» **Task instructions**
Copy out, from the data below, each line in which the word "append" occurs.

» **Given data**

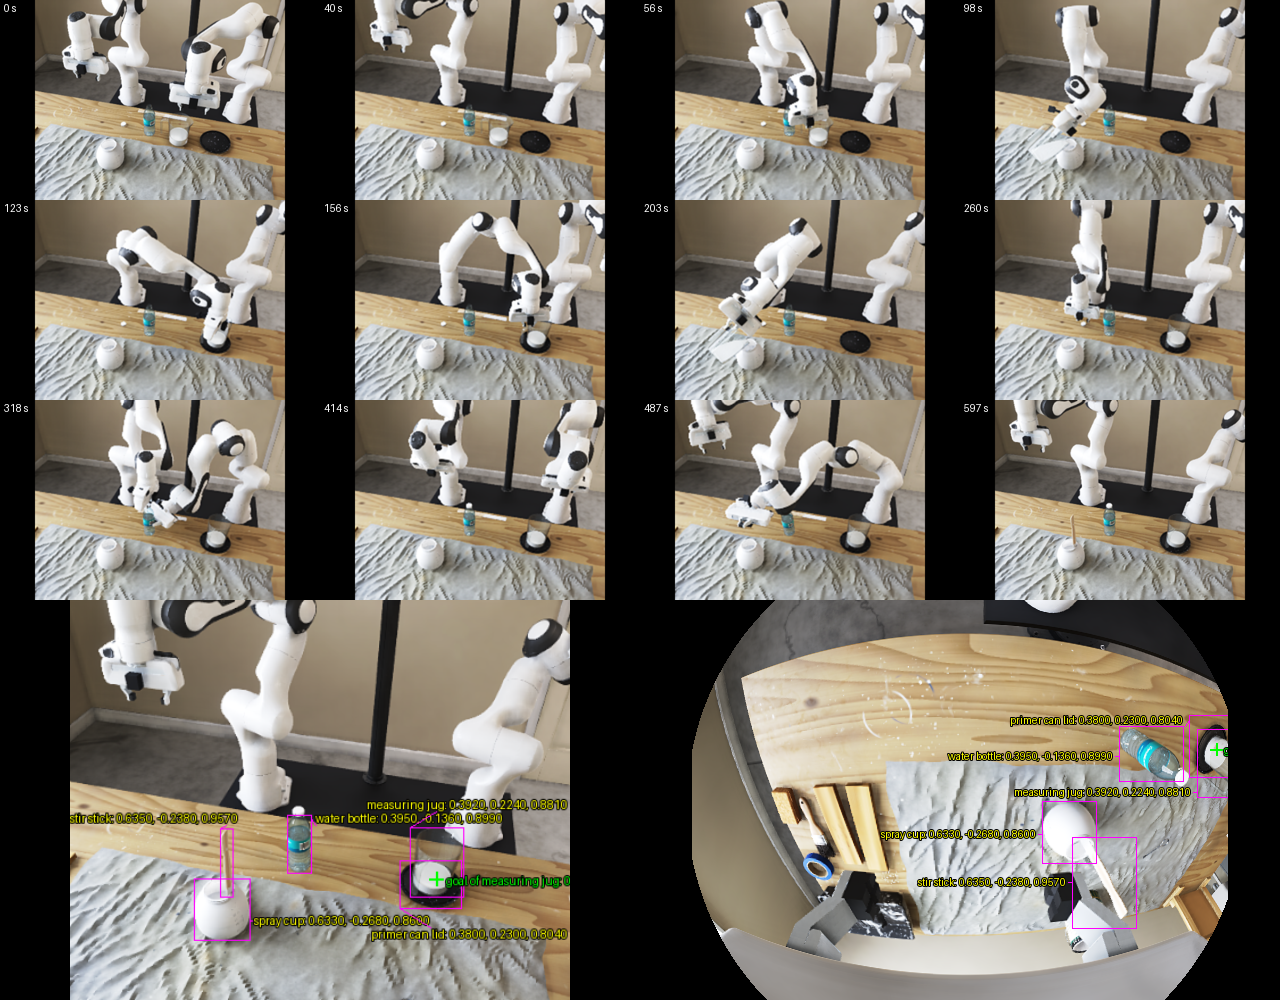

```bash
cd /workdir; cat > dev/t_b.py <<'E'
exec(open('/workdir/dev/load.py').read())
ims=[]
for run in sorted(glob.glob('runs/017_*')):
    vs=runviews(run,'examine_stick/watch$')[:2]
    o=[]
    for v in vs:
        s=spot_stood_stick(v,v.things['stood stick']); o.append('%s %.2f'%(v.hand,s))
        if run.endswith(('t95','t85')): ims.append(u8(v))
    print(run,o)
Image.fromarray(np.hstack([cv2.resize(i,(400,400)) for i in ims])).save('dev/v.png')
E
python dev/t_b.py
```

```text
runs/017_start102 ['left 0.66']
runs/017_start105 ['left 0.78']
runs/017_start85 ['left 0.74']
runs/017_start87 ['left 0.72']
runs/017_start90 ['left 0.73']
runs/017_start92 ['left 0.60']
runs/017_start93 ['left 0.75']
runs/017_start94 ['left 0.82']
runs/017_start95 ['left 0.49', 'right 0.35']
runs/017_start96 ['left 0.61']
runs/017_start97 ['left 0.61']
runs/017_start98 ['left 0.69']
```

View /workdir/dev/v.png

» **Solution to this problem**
        s=spot_stood_stick(v,v.things['stood stick']); o.append('%s %.2f'%(v.hand,s))
        if run.endswith(('t95','t85')): ims.append(u8(v))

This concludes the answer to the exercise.